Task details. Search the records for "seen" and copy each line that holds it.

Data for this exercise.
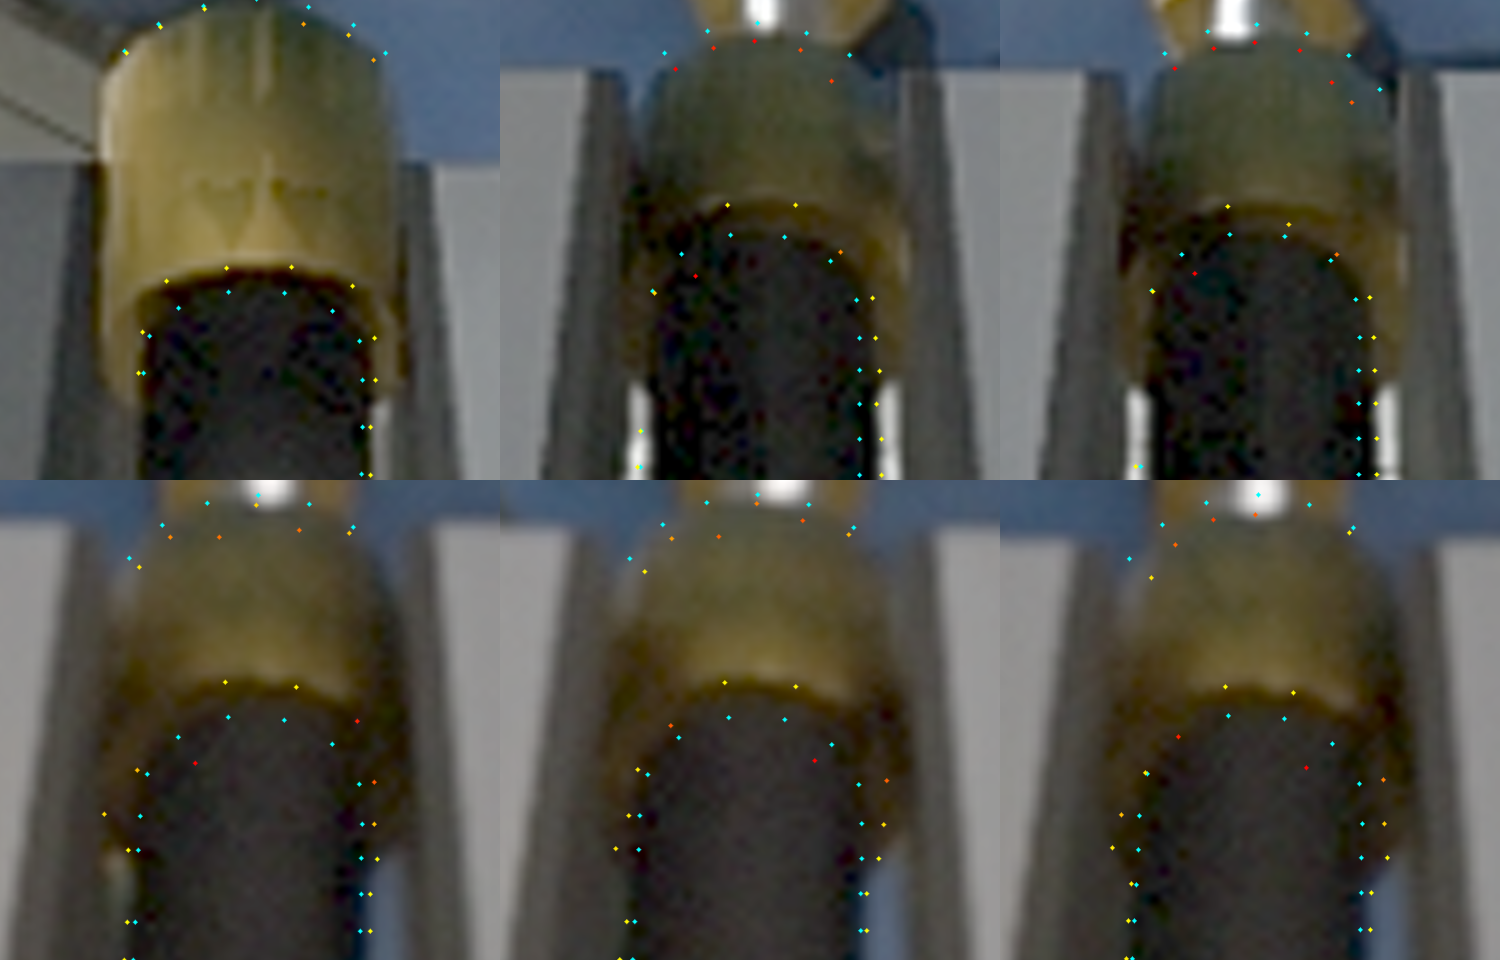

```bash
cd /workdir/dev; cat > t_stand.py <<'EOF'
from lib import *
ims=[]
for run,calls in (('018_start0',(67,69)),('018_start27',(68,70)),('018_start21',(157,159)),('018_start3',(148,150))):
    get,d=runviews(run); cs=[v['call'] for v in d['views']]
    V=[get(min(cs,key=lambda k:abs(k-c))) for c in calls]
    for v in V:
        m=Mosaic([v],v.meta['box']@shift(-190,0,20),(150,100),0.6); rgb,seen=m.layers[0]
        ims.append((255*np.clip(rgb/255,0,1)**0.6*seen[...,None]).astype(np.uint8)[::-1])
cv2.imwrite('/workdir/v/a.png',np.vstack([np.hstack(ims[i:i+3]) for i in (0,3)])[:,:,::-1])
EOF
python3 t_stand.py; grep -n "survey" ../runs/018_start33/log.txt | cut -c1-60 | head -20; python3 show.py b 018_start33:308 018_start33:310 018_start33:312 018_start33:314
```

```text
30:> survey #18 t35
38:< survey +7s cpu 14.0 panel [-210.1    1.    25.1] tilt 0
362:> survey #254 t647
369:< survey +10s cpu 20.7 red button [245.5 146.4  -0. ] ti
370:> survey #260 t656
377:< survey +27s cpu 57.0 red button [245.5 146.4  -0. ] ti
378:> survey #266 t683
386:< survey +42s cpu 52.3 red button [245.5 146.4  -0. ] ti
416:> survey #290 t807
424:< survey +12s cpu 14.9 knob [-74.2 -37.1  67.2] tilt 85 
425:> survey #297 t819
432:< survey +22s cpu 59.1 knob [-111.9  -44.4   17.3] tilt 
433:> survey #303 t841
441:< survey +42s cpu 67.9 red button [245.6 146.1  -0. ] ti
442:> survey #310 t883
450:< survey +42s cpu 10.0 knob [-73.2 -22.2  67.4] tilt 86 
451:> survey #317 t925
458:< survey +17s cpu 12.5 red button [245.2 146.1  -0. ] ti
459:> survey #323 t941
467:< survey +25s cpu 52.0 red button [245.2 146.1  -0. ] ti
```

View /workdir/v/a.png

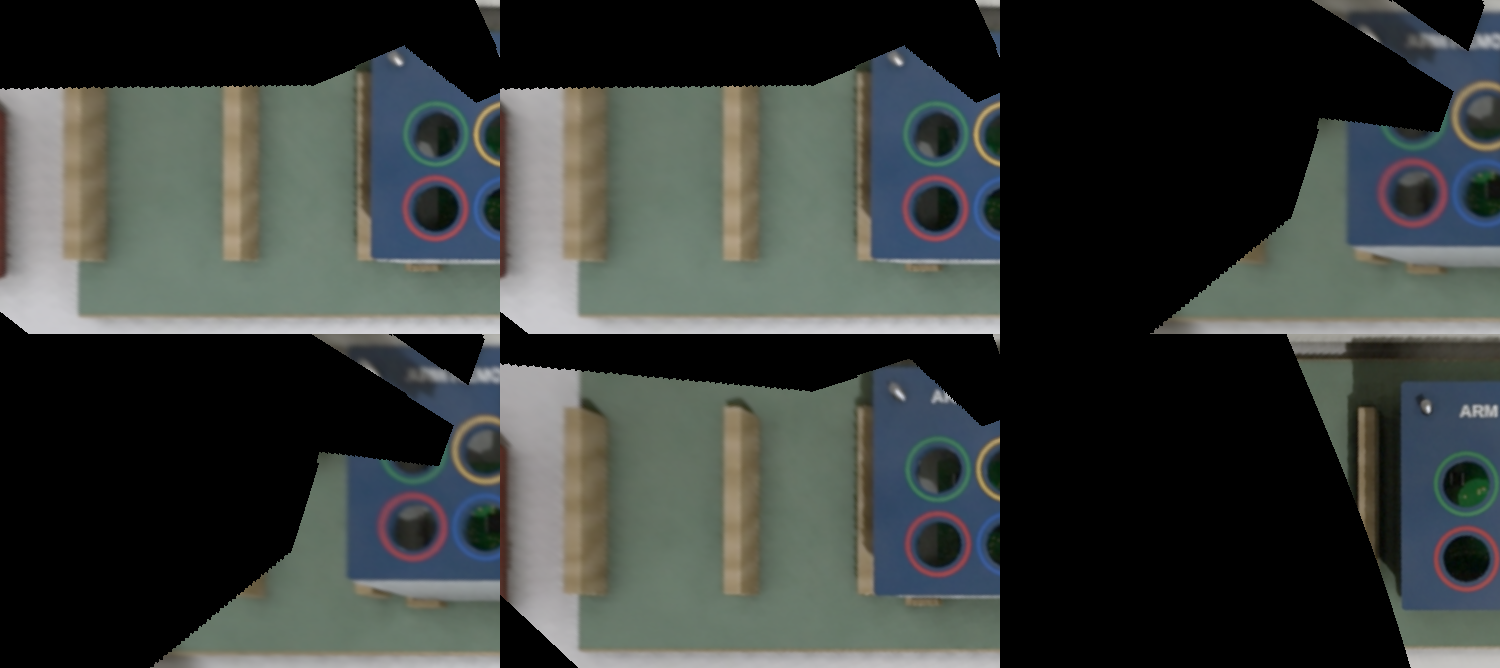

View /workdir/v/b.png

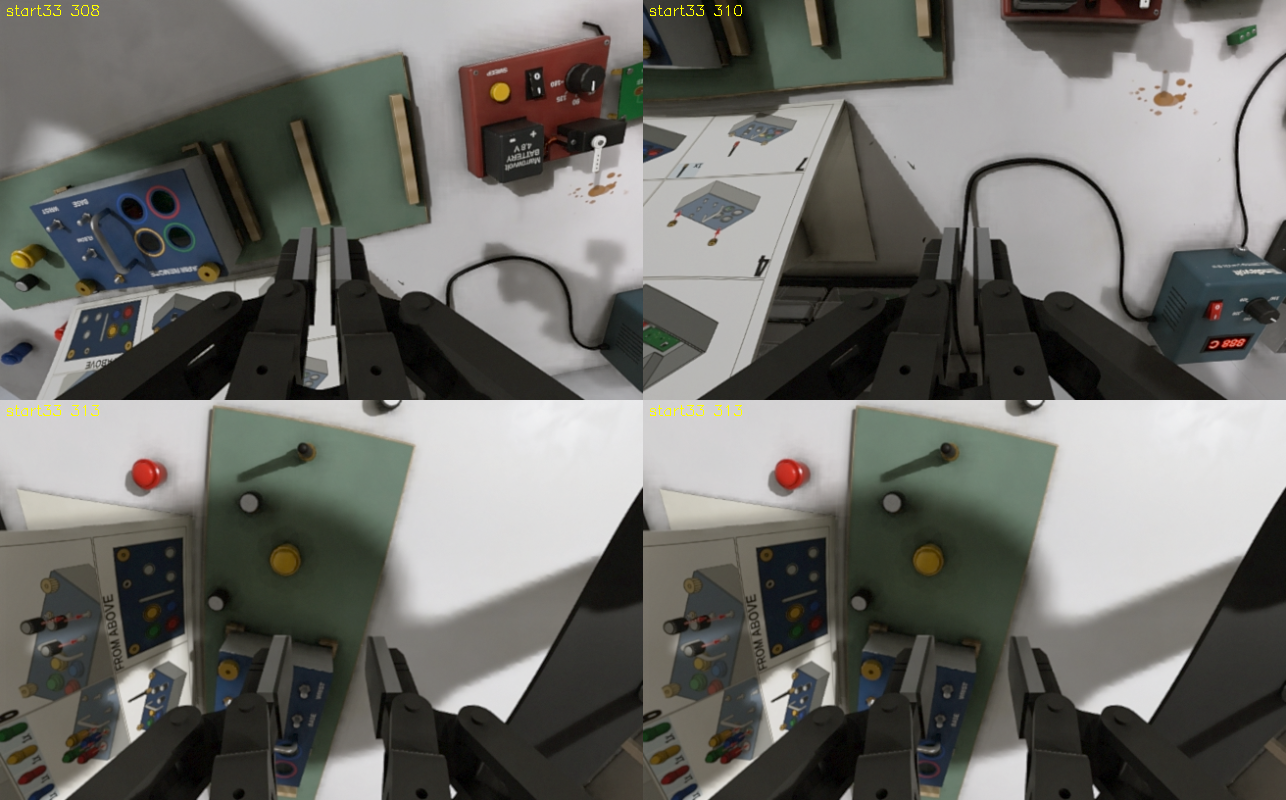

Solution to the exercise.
        m=Mosaic([v],v.meta['box']@shift(-190,0,20),(150,100),0.6); rgb,seen=m.layers[0]
        ims.append((255*np.clip(rgb/255,0,1)**0.6*seen[...,None]).astype(np.uint8)[::-1])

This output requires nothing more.